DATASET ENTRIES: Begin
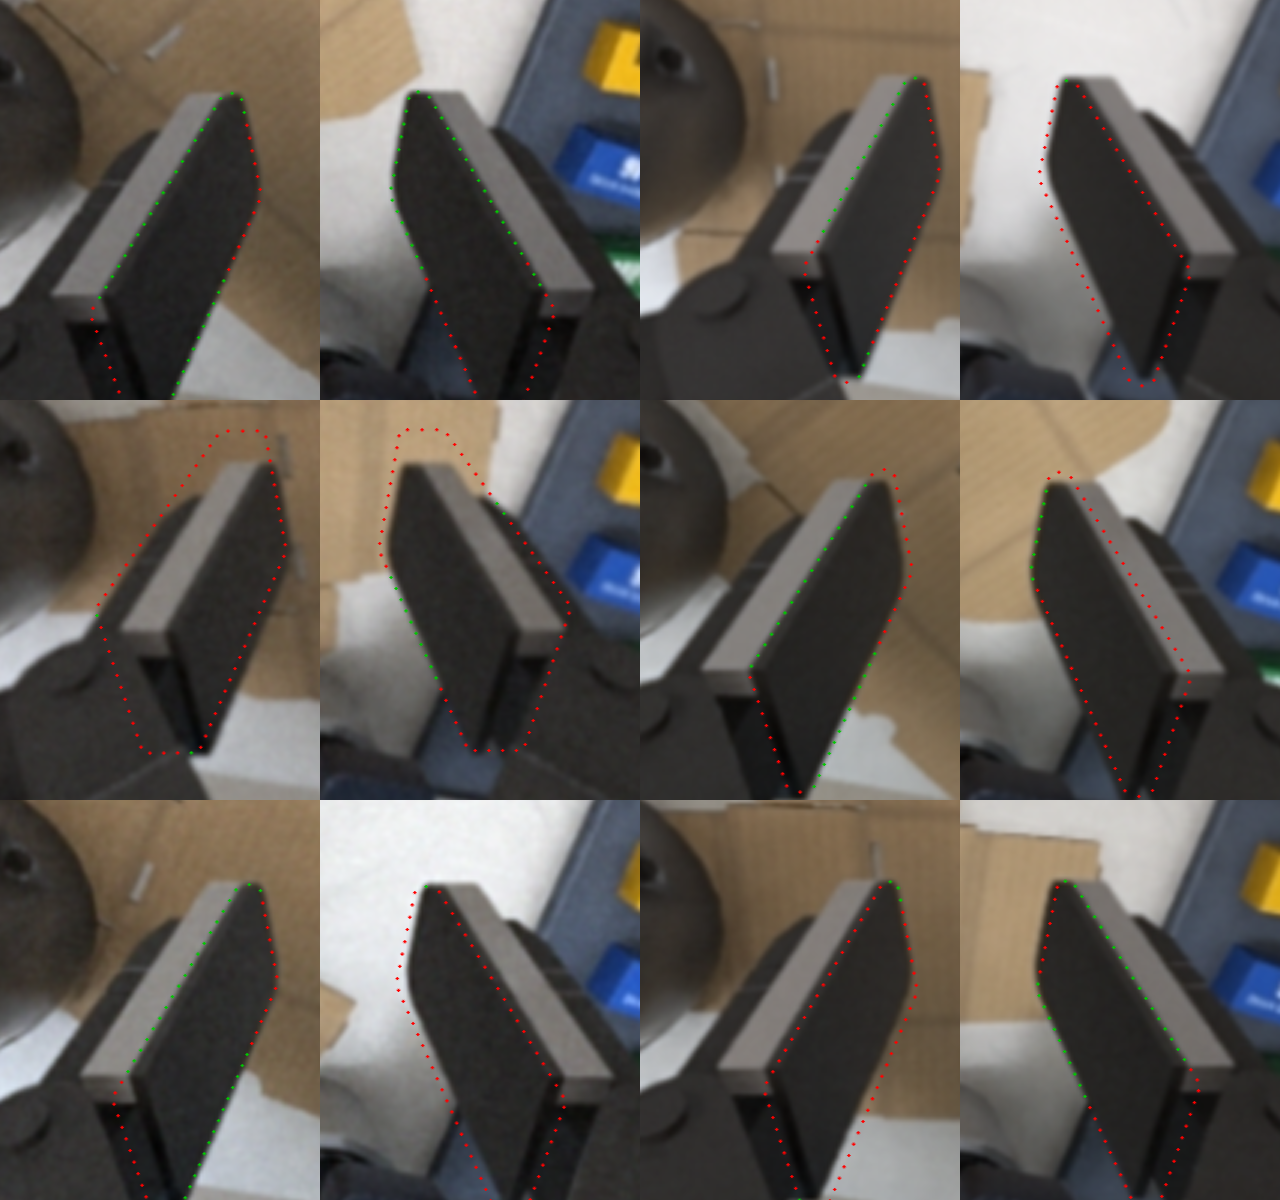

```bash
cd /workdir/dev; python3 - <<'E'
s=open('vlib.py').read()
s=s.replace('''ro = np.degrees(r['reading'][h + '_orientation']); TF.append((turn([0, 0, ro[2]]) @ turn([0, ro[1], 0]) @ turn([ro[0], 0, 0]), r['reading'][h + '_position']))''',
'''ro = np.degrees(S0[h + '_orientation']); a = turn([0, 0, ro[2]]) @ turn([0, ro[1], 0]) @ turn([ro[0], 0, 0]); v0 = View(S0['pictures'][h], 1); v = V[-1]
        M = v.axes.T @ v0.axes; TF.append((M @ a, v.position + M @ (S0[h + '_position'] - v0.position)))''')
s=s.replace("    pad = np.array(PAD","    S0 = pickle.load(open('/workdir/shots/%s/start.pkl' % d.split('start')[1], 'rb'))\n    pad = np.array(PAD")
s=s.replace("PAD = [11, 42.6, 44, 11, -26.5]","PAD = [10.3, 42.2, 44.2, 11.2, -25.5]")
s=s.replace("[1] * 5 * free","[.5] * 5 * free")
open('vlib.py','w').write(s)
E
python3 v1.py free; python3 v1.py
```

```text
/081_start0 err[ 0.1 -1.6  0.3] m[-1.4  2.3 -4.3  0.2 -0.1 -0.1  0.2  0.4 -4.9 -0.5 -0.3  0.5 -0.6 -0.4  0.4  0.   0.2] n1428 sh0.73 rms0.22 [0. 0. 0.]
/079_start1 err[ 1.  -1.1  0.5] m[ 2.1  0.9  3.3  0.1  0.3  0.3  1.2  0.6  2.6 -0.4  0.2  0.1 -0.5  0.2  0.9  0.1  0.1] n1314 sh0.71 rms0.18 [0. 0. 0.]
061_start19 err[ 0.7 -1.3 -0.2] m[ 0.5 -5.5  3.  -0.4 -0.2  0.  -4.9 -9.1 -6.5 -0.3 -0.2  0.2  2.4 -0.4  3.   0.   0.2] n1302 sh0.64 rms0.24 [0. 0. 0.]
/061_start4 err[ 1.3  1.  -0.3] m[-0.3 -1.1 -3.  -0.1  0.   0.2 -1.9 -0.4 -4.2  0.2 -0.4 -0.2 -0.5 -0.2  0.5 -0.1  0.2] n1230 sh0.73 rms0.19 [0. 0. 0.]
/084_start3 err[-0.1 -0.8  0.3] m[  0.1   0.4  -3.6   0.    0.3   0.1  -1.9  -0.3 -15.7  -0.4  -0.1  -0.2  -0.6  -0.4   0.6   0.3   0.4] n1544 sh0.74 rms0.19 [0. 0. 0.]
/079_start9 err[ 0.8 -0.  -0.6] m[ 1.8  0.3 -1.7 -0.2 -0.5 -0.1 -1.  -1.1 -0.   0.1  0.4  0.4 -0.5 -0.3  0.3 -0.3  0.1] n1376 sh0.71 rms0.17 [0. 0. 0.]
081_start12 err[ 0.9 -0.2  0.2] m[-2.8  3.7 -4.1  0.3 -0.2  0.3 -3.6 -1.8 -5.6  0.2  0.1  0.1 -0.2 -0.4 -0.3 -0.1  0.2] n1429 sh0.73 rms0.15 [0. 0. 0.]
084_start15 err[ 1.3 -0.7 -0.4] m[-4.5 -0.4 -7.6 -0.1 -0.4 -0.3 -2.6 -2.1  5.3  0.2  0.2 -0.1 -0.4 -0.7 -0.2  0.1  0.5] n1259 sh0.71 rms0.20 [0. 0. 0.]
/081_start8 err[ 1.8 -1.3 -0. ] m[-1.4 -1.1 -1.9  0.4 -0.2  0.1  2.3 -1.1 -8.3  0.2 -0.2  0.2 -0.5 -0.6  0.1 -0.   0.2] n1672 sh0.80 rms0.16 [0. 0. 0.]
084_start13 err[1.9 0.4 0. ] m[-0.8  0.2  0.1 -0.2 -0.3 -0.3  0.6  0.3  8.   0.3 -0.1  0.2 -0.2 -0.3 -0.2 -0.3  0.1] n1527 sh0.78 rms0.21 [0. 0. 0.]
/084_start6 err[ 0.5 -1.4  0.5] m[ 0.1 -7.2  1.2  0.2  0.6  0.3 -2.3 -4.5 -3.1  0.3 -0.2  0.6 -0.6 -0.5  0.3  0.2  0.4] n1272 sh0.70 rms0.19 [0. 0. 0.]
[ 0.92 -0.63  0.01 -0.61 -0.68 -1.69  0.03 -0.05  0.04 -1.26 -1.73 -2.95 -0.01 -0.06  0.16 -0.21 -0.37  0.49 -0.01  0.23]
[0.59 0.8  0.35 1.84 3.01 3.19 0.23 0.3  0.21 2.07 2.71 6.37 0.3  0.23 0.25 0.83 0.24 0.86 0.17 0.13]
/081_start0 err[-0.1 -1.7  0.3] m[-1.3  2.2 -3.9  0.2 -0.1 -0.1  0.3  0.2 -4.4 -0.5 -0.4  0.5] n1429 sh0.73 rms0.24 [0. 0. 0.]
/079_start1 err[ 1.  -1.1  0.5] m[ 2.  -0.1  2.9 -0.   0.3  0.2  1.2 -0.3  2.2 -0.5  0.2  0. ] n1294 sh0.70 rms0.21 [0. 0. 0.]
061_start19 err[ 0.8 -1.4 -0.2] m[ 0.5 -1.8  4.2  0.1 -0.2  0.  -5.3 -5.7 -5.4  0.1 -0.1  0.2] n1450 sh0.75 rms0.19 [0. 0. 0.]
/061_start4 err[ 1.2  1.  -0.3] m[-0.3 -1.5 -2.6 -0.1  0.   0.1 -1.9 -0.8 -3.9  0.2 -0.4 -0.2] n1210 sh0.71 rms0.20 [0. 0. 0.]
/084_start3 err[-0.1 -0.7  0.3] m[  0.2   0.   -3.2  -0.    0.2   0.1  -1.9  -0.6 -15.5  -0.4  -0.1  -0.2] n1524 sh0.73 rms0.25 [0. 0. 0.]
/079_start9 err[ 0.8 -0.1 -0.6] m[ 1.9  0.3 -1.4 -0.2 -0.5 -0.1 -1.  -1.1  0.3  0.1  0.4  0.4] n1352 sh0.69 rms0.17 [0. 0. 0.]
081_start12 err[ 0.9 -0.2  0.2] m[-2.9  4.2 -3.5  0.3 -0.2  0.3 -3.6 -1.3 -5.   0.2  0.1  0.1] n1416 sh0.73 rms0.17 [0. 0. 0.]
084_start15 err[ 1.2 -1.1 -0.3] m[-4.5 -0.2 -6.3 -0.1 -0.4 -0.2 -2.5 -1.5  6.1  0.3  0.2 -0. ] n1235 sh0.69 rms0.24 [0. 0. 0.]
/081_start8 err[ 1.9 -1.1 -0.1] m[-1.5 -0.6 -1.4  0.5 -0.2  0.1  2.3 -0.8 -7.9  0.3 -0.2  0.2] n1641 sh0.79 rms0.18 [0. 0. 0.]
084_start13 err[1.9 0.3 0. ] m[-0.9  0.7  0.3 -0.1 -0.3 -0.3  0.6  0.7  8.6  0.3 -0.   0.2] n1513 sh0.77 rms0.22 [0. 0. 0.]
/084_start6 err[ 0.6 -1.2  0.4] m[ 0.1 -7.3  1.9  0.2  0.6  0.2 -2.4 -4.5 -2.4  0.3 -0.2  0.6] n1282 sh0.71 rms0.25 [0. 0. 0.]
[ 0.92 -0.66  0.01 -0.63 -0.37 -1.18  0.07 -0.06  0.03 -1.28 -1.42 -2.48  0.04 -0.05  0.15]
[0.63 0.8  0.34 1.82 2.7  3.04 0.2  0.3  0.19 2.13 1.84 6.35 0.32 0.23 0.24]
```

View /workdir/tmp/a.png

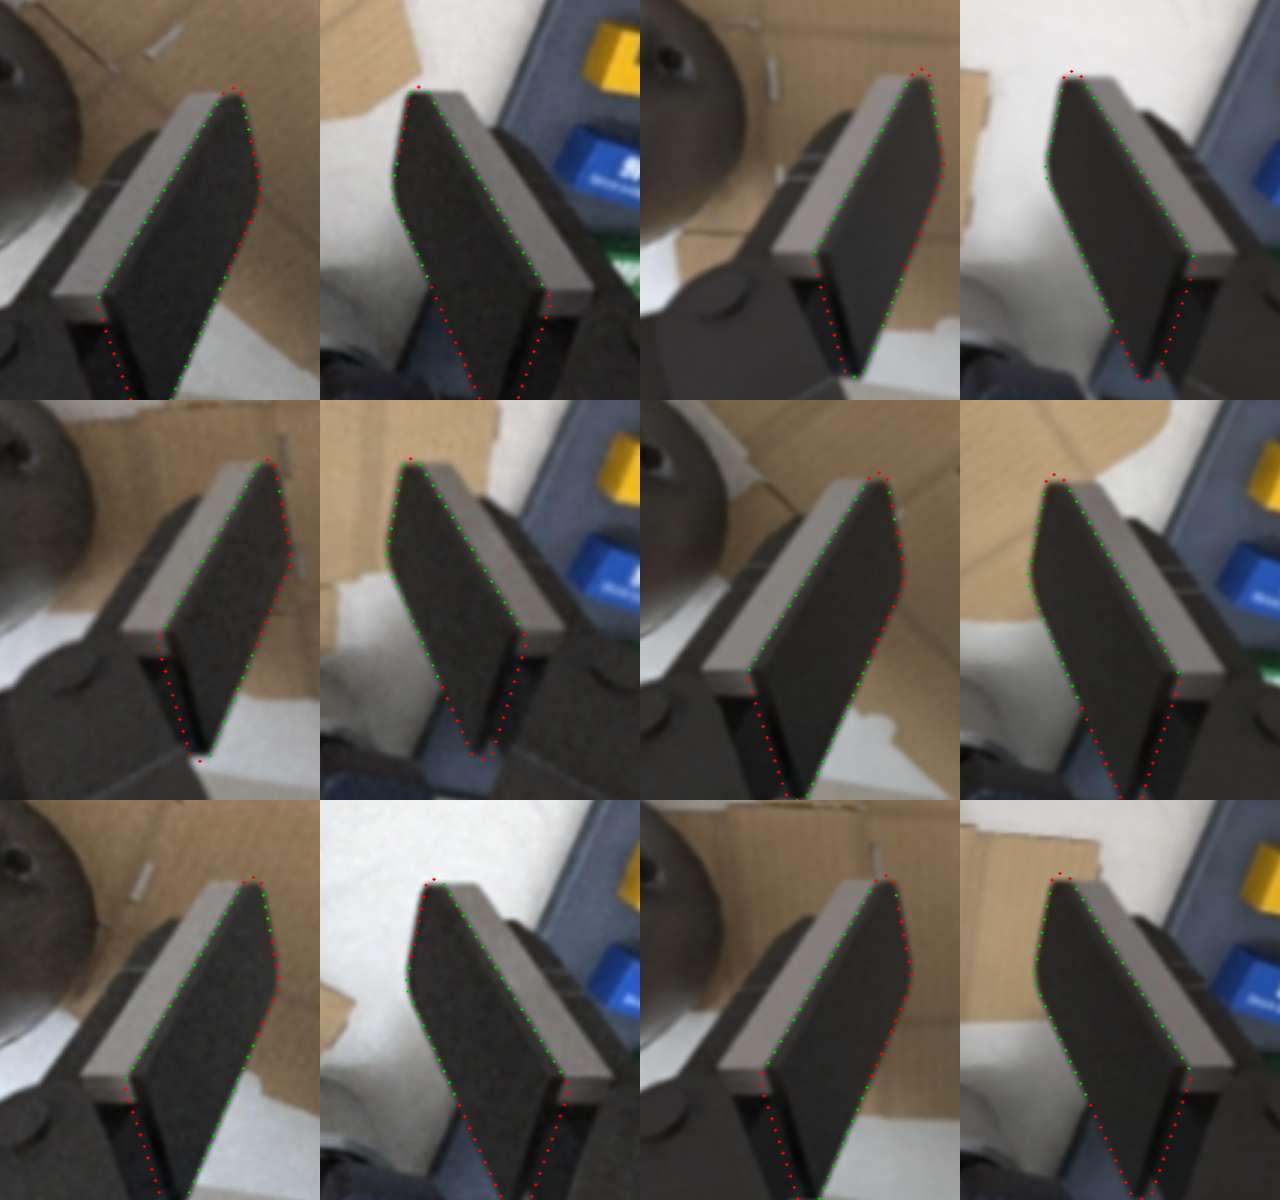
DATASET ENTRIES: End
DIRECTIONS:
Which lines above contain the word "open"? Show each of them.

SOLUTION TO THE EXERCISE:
s=open('vlib.py').read()
s=s.replace("    pad = np.array(PAD","    S0 = pickle.load(open('/workdir/shots/%s/start.pkl' % d.split('start')[1], 'rb'))\n    pad = np.array(PAD")
open('vlib.py','w').write(s)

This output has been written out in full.